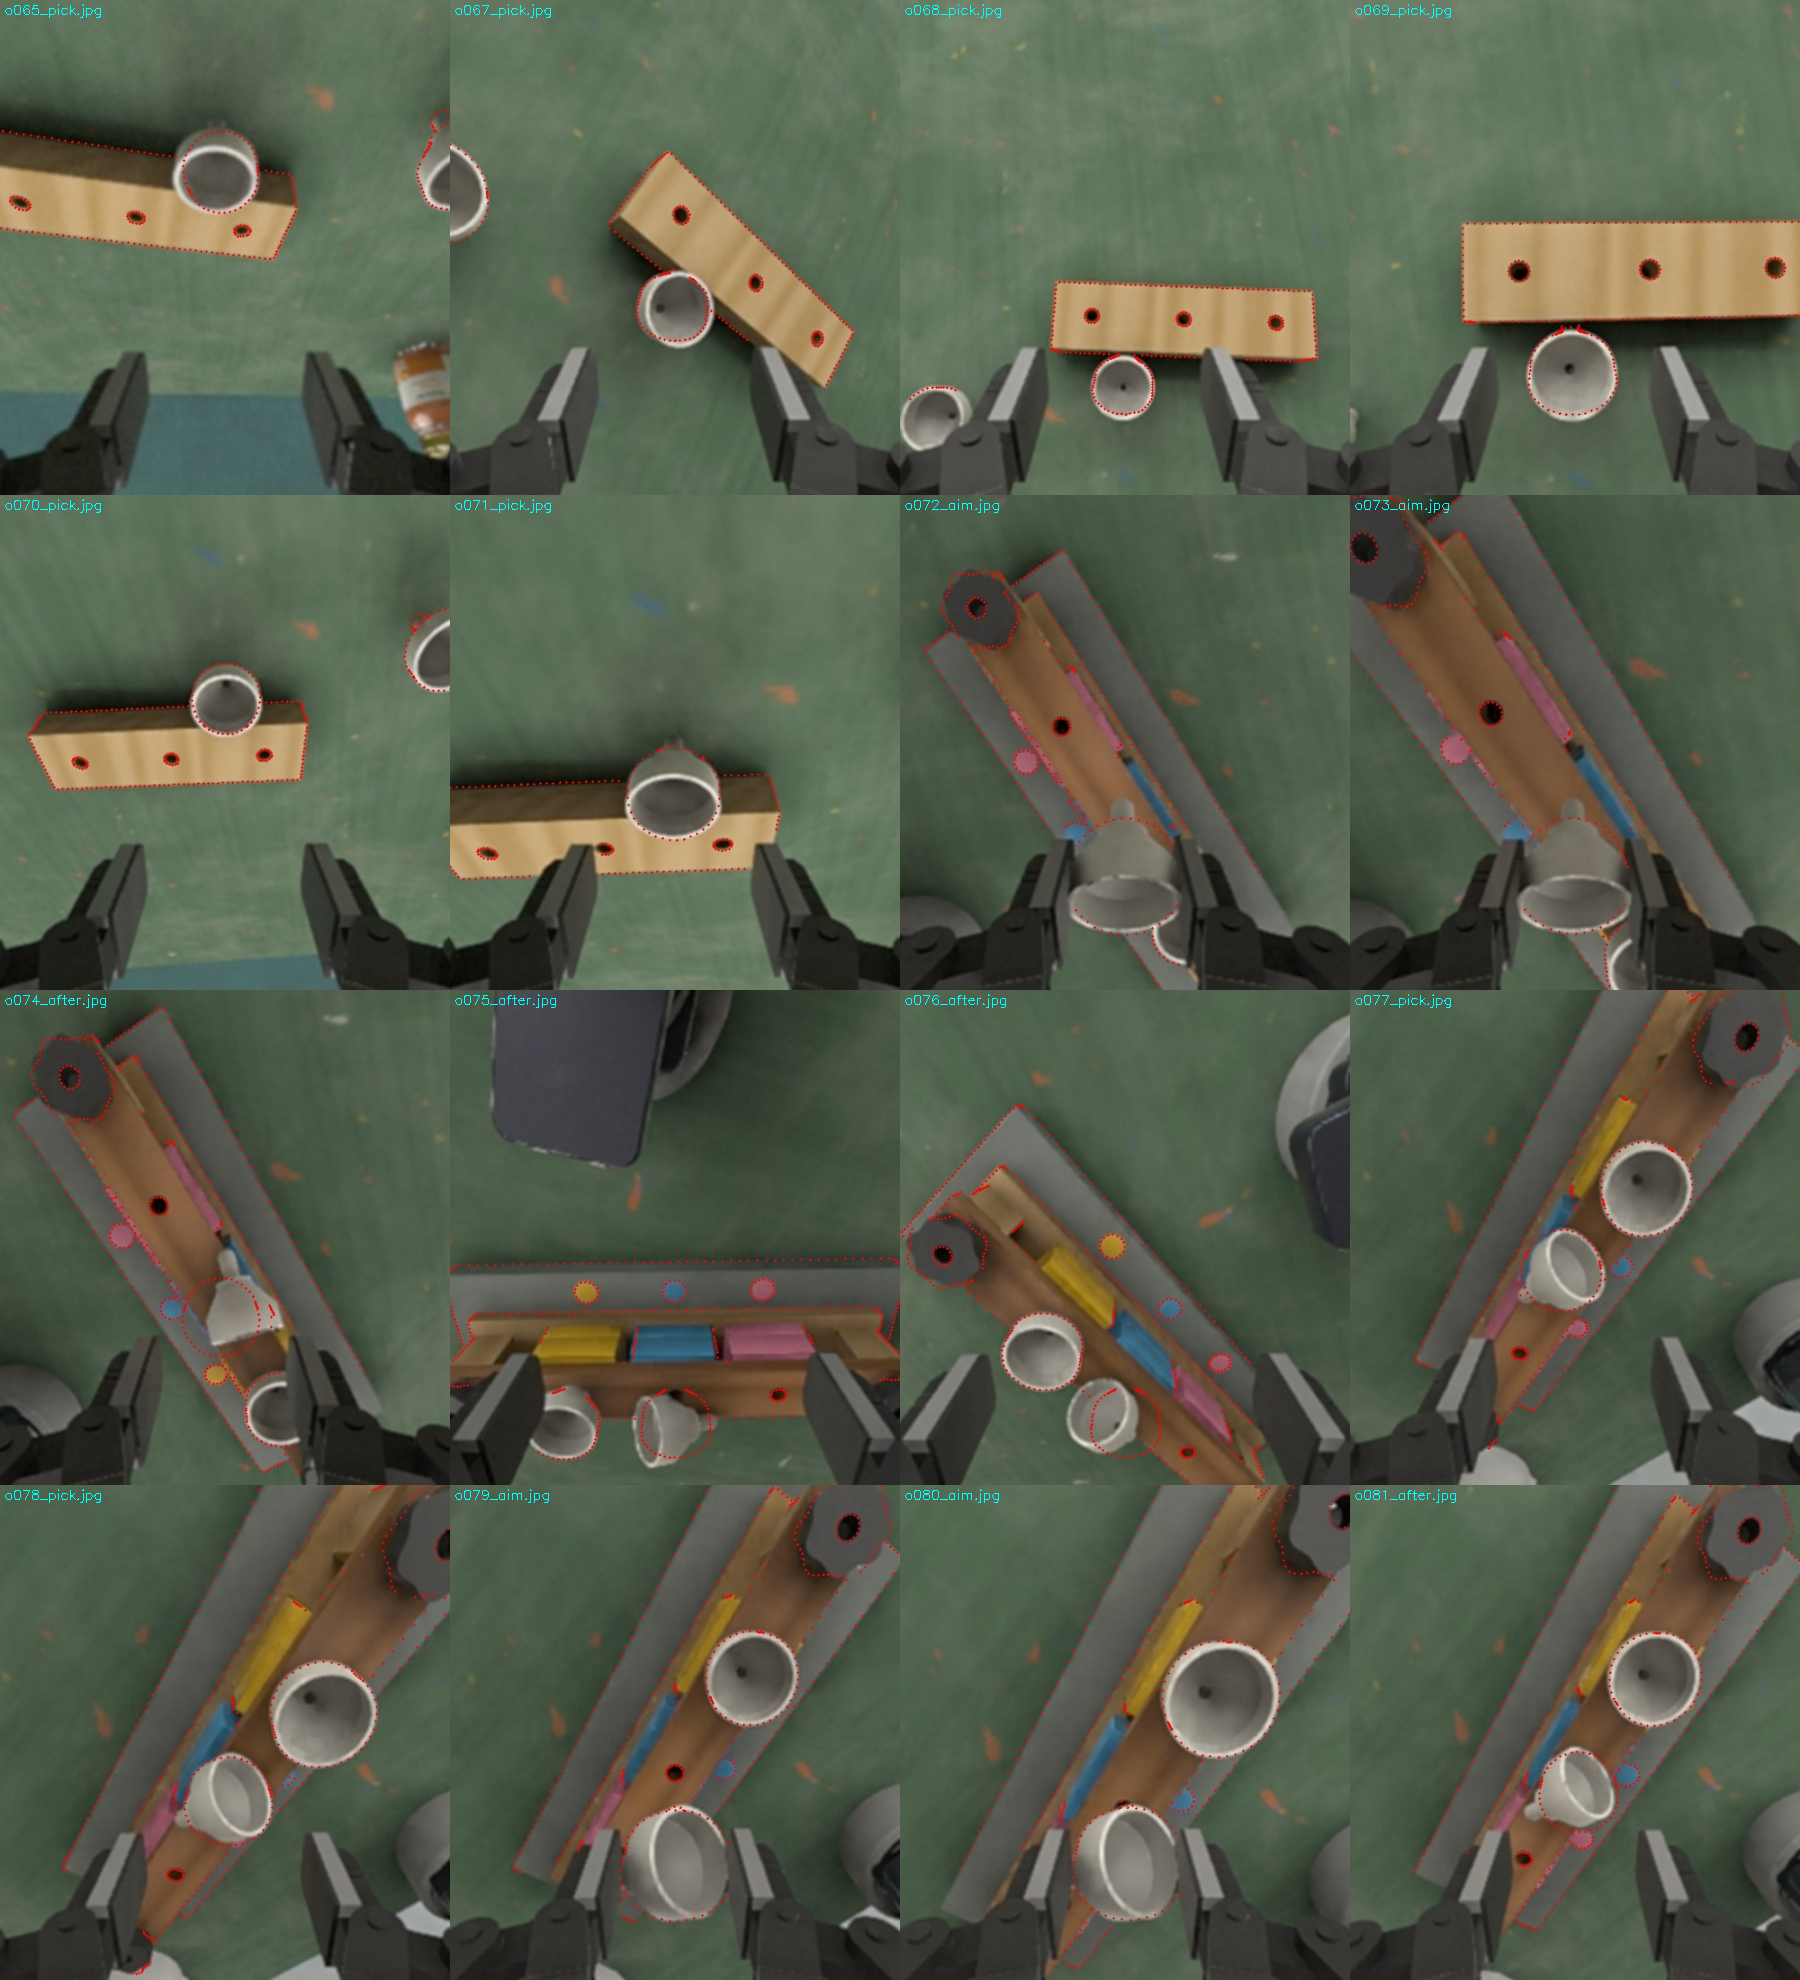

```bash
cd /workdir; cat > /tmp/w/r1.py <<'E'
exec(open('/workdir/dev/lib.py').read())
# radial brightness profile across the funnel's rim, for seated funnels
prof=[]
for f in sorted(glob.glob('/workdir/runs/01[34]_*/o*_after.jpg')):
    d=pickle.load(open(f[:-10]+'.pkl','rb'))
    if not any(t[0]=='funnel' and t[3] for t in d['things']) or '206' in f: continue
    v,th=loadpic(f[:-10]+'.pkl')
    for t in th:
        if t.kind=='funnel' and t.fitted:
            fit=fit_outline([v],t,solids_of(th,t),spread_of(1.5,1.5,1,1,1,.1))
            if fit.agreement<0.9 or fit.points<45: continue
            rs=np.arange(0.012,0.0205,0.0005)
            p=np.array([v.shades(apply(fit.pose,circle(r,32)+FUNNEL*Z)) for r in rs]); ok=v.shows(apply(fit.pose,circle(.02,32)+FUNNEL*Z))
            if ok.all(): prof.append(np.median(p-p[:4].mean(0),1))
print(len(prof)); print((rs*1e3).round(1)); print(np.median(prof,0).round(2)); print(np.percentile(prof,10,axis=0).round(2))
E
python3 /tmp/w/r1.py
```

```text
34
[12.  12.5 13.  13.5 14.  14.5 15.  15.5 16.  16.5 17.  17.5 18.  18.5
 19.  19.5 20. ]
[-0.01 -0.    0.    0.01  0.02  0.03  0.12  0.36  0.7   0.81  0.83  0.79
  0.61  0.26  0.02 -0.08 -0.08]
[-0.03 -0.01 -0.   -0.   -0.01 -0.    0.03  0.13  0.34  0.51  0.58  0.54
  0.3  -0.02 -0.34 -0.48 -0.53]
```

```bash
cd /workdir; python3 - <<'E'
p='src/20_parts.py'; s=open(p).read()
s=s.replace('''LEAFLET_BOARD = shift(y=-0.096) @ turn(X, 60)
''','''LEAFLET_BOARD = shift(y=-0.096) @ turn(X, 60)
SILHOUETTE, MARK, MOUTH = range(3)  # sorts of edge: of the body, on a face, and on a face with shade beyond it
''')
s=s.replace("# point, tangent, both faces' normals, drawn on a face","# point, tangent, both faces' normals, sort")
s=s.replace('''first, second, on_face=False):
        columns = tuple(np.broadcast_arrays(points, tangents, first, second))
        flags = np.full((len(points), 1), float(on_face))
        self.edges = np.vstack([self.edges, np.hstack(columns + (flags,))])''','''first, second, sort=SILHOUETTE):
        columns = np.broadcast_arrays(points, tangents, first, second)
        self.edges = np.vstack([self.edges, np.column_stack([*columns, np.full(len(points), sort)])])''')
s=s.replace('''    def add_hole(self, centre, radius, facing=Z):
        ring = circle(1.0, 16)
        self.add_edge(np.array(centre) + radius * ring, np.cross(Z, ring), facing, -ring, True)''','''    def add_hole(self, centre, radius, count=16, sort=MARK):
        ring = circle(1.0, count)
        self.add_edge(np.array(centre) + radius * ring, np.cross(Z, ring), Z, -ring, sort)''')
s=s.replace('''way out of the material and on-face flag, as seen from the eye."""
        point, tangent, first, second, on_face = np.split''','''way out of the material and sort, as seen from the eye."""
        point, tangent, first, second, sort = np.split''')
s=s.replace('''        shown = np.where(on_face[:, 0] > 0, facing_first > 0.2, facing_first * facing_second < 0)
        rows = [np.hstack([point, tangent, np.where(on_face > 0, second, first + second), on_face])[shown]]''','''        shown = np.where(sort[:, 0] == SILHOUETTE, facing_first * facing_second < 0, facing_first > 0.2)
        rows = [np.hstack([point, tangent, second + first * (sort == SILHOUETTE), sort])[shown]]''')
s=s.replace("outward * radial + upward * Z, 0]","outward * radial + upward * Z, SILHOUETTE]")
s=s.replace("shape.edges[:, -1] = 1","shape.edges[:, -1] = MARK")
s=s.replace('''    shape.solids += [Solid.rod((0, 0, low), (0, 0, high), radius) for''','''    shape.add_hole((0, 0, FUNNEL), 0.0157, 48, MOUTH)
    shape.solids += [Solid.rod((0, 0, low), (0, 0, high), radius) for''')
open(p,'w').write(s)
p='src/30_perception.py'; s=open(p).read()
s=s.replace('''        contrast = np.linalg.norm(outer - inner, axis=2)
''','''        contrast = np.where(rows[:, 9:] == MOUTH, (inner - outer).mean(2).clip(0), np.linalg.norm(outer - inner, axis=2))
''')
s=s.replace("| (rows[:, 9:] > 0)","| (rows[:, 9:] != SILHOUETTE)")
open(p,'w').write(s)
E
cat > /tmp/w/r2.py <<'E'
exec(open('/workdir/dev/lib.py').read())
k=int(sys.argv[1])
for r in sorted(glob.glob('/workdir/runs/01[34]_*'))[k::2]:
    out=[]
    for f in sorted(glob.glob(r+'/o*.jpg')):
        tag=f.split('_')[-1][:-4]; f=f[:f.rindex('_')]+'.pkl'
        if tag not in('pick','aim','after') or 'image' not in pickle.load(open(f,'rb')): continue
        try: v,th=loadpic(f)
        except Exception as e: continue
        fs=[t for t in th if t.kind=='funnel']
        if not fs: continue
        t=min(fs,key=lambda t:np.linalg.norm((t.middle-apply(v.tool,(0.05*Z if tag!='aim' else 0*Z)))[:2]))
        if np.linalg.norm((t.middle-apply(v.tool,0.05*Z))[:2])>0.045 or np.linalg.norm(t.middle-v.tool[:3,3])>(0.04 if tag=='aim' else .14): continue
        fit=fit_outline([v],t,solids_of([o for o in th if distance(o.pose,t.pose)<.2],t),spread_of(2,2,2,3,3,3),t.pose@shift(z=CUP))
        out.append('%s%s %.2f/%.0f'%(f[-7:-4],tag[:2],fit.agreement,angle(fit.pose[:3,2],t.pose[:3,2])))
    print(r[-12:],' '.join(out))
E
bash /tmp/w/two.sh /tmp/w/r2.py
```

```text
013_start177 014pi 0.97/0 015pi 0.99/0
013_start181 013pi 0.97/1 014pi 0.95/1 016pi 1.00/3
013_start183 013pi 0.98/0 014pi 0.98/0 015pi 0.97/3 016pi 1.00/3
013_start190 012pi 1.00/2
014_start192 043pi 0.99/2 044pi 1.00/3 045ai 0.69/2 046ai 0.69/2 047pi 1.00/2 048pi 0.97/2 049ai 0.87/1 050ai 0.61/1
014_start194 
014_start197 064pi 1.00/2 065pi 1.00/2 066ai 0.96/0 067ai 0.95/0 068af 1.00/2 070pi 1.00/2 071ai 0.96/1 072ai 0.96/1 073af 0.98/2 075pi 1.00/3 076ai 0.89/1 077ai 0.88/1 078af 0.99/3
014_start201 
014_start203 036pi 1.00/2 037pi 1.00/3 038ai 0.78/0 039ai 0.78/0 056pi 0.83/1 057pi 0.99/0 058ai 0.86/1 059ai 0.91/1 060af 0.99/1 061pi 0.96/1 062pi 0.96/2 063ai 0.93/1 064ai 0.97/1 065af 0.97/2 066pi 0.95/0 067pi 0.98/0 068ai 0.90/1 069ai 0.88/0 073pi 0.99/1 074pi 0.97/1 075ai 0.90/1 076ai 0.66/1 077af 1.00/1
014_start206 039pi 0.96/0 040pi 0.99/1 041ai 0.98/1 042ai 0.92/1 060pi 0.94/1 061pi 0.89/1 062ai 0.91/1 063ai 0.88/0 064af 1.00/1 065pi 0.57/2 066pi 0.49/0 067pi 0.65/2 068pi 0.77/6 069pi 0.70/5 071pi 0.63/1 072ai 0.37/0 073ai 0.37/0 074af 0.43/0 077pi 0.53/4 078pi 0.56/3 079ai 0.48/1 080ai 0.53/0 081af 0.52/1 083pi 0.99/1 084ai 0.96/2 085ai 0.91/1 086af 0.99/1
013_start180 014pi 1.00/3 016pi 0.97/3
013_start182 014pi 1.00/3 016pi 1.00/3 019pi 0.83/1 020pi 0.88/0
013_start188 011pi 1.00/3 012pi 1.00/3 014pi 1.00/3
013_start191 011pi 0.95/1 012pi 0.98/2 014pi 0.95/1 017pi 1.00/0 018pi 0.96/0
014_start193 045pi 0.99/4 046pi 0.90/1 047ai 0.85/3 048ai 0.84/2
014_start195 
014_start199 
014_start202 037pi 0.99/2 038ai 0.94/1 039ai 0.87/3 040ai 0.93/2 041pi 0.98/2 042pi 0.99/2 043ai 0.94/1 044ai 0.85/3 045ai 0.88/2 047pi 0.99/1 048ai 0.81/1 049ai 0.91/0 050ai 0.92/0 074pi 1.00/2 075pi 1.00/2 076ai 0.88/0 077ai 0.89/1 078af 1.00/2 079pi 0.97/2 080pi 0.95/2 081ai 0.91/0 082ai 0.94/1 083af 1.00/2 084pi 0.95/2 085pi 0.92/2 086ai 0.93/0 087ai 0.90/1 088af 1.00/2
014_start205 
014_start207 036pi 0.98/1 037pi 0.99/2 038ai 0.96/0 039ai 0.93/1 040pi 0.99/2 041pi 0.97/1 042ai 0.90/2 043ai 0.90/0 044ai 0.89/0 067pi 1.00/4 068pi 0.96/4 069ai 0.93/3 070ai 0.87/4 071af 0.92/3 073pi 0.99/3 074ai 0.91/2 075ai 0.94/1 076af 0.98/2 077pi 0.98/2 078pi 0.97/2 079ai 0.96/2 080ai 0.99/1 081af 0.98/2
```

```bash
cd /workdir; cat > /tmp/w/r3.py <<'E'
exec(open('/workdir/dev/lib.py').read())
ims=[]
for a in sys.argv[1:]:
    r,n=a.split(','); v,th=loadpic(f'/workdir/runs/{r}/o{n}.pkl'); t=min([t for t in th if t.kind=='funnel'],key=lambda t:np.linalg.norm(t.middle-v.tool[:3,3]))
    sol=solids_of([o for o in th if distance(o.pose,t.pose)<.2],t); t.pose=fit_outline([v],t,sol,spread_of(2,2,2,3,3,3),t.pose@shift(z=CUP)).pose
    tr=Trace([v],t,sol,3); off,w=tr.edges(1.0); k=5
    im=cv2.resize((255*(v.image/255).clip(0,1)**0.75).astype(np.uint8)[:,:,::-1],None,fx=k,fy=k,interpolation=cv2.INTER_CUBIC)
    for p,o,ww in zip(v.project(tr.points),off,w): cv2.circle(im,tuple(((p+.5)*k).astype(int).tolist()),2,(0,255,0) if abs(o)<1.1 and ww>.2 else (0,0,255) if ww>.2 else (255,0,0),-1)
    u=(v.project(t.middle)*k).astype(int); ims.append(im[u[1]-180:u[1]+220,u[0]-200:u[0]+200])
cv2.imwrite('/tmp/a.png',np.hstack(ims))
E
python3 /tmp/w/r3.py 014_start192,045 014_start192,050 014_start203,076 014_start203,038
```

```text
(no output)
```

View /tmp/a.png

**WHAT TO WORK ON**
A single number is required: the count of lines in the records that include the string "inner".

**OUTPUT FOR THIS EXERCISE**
2